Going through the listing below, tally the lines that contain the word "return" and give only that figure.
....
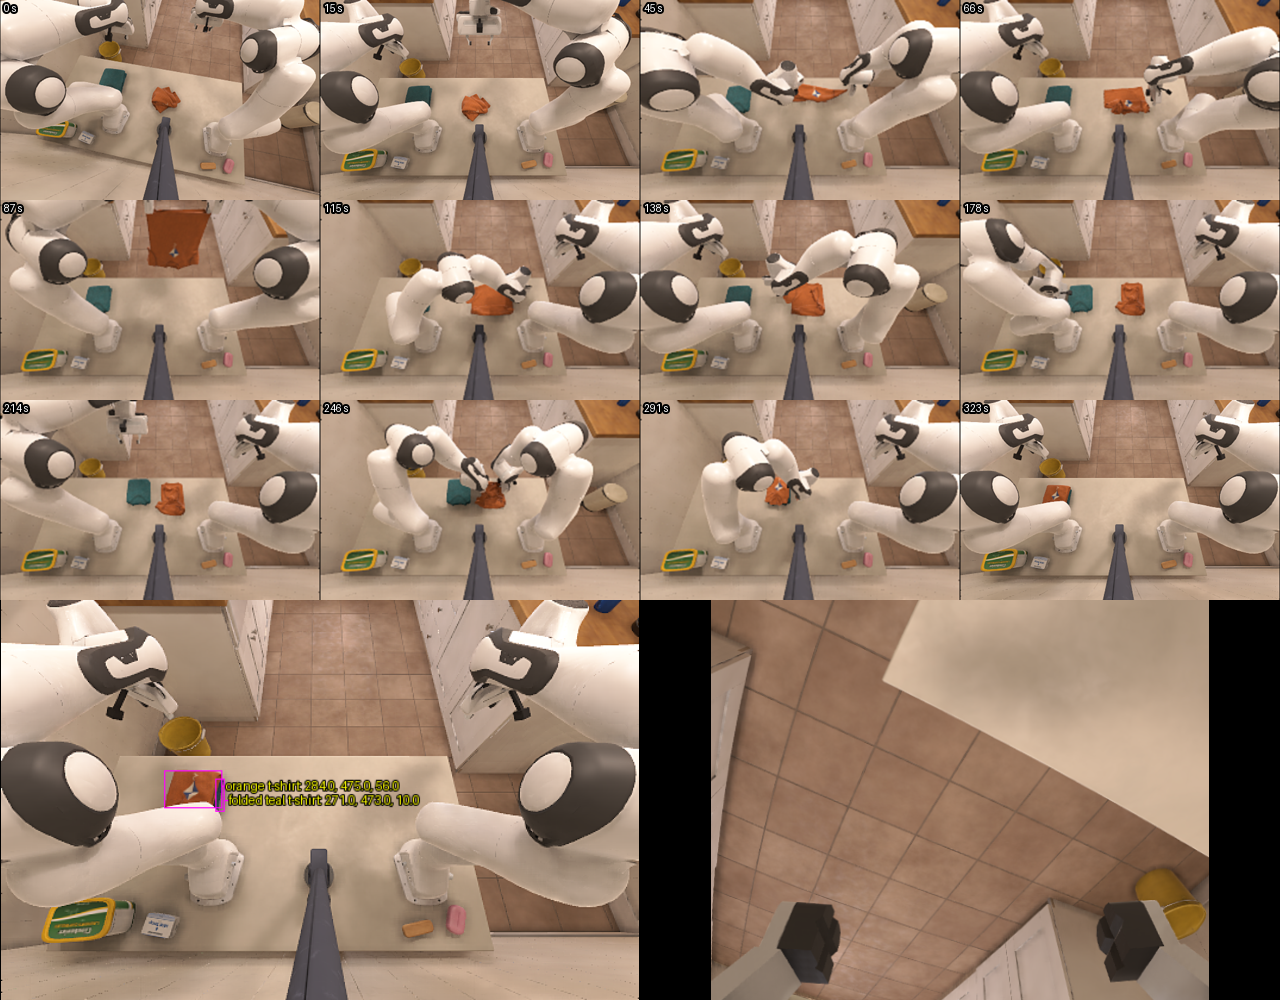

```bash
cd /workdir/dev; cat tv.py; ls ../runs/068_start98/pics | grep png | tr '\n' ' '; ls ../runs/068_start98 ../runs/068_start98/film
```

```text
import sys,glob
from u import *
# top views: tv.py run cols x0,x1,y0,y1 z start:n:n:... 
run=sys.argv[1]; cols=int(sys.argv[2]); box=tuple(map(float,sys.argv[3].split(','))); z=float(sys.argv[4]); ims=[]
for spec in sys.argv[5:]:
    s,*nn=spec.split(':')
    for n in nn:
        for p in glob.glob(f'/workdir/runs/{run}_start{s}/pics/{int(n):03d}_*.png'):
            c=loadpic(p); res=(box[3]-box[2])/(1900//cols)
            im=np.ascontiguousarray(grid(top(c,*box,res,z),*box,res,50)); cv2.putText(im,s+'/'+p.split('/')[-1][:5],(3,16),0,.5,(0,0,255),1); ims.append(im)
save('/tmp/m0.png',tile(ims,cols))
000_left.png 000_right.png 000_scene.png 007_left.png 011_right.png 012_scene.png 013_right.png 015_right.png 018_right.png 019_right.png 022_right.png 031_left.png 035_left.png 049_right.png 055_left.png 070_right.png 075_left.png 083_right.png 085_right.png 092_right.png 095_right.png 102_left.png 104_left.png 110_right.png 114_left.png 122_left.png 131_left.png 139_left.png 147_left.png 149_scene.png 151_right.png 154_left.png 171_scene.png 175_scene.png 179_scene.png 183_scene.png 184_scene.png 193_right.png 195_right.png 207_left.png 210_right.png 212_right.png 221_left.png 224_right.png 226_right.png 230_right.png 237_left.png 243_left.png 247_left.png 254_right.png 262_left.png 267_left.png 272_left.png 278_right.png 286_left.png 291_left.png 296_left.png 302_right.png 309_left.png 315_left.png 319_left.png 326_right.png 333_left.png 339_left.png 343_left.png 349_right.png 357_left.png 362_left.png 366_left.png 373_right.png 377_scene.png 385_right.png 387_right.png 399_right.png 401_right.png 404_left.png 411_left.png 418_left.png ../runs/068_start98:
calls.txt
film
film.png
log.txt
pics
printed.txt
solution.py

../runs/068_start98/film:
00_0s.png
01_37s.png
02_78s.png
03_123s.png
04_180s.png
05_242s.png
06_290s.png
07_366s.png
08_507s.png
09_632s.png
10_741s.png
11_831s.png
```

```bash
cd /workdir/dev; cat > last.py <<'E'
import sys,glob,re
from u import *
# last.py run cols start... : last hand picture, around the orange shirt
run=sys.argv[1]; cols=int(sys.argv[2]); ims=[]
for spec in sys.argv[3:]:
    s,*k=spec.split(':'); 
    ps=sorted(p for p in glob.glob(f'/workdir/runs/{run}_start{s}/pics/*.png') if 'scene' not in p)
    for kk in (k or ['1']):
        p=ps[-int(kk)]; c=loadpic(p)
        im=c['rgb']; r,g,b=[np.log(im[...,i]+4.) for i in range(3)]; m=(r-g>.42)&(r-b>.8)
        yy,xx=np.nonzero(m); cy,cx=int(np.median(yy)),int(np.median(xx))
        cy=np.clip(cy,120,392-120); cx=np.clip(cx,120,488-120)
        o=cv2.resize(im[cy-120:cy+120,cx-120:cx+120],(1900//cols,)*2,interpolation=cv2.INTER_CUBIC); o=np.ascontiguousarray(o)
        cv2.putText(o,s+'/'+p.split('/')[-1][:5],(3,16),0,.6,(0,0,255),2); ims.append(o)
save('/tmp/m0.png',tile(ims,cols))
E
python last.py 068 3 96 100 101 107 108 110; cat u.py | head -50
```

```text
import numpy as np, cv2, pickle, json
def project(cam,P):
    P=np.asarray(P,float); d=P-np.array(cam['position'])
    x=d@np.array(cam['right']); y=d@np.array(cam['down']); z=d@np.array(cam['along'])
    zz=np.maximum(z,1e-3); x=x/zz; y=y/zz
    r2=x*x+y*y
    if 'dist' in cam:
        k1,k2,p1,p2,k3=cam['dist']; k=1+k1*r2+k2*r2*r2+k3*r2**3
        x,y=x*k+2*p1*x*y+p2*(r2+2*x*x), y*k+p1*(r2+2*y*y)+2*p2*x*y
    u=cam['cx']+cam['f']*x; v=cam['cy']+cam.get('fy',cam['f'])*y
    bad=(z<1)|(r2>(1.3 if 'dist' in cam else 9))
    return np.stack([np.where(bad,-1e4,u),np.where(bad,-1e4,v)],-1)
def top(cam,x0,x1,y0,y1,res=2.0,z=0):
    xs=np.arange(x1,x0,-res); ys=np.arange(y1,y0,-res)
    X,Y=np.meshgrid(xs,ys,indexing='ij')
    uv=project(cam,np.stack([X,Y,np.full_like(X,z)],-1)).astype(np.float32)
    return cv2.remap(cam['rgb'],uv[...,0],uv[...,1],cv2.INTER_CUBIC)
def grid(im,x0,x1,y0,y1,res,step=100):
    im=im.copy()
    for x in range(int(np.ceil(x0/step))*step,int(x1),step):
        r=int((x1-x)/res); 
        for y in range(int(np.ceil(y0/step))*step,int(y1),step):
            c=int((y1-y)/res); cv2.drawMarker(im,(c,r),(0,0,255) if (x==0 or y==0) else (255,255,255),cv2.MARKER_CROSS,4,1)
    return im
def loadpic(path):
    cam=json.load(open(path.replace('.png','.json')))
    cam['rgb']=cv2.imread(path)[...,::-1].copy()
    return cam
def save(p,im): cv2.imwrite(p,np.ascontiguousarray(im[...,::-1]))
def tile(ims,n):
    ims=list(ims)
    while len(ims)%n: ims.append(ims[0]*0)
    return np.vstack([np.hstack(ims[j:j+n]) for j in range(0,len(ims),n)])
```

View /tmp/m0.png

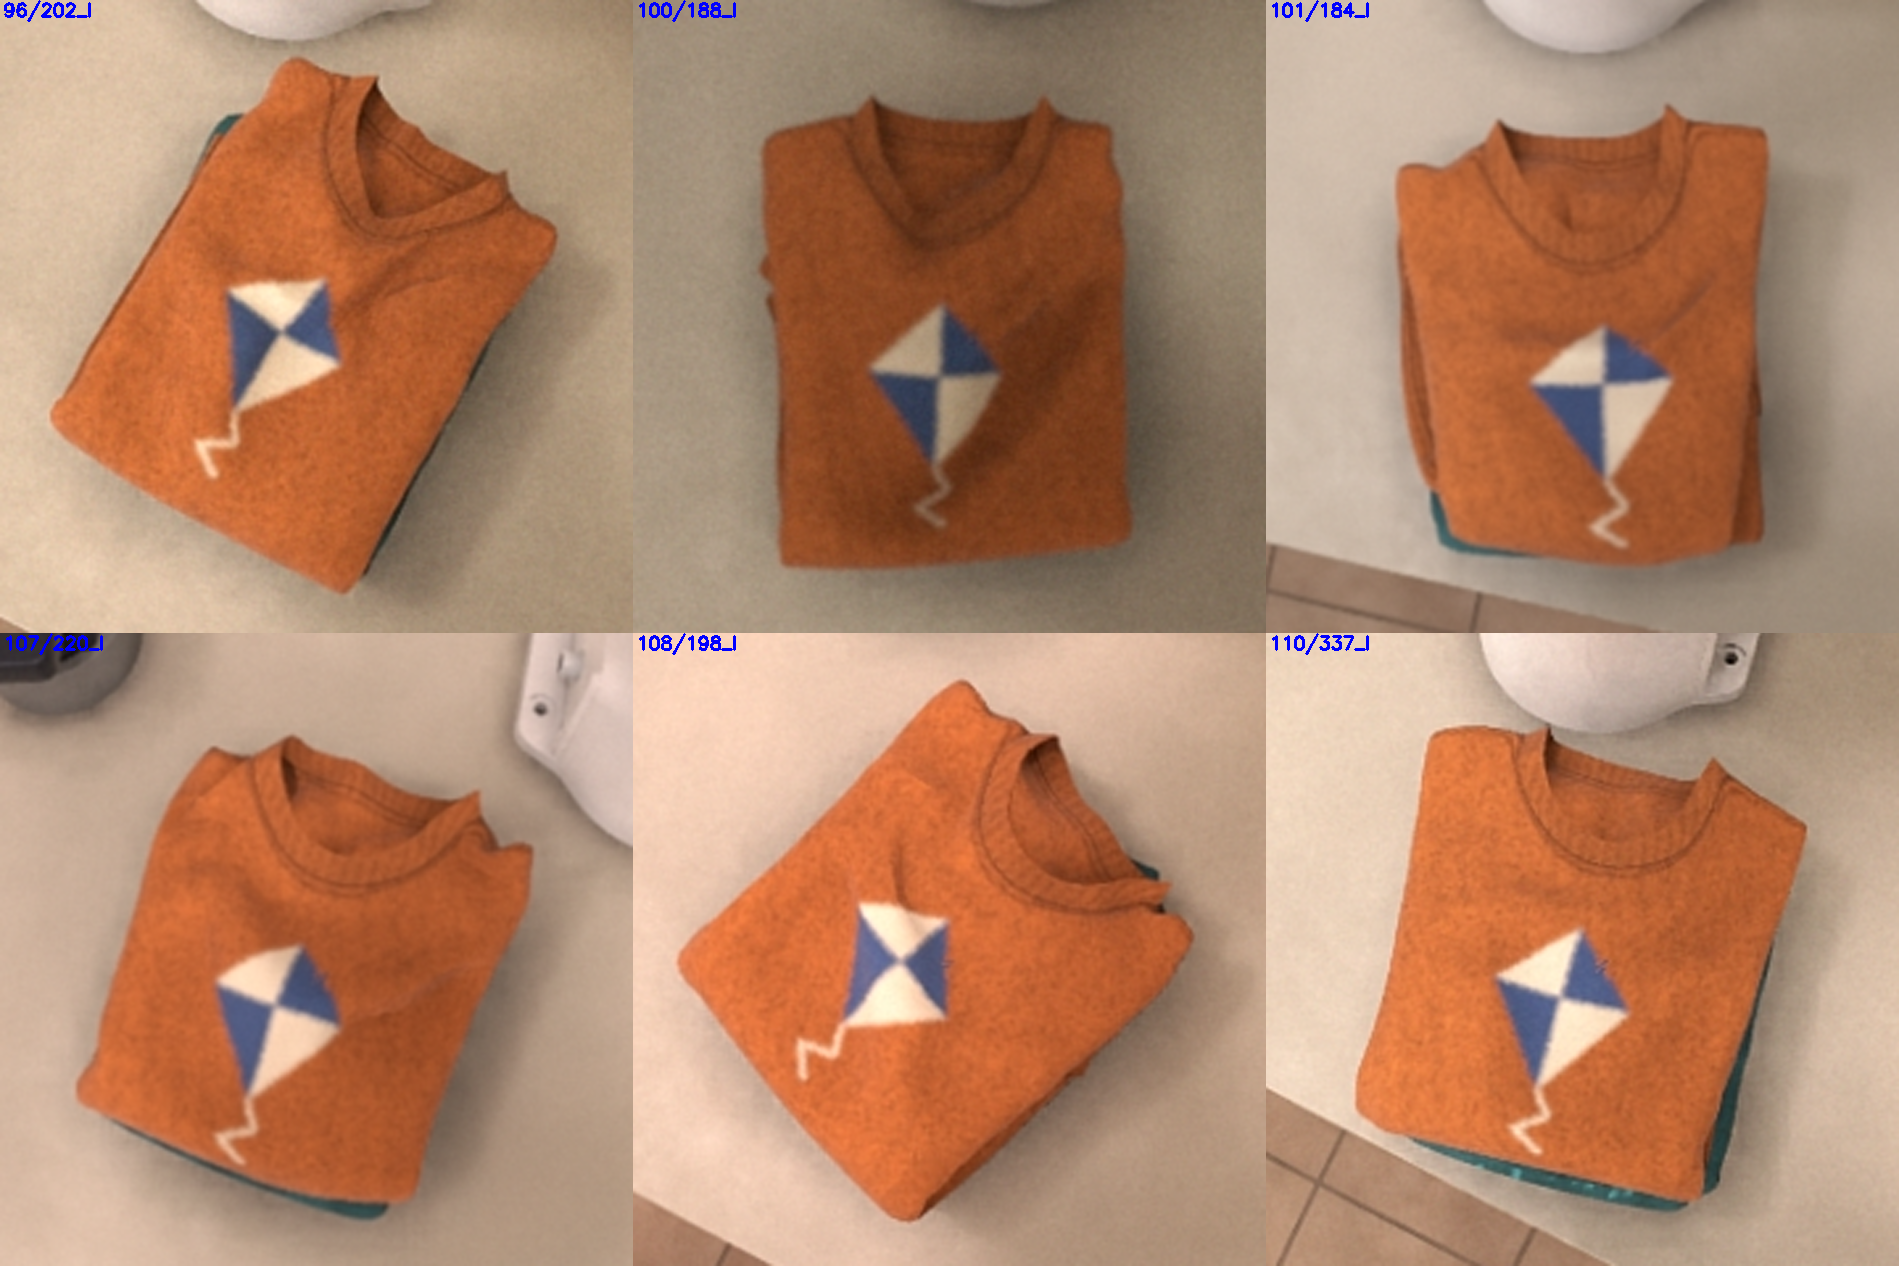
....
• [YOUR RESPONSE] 5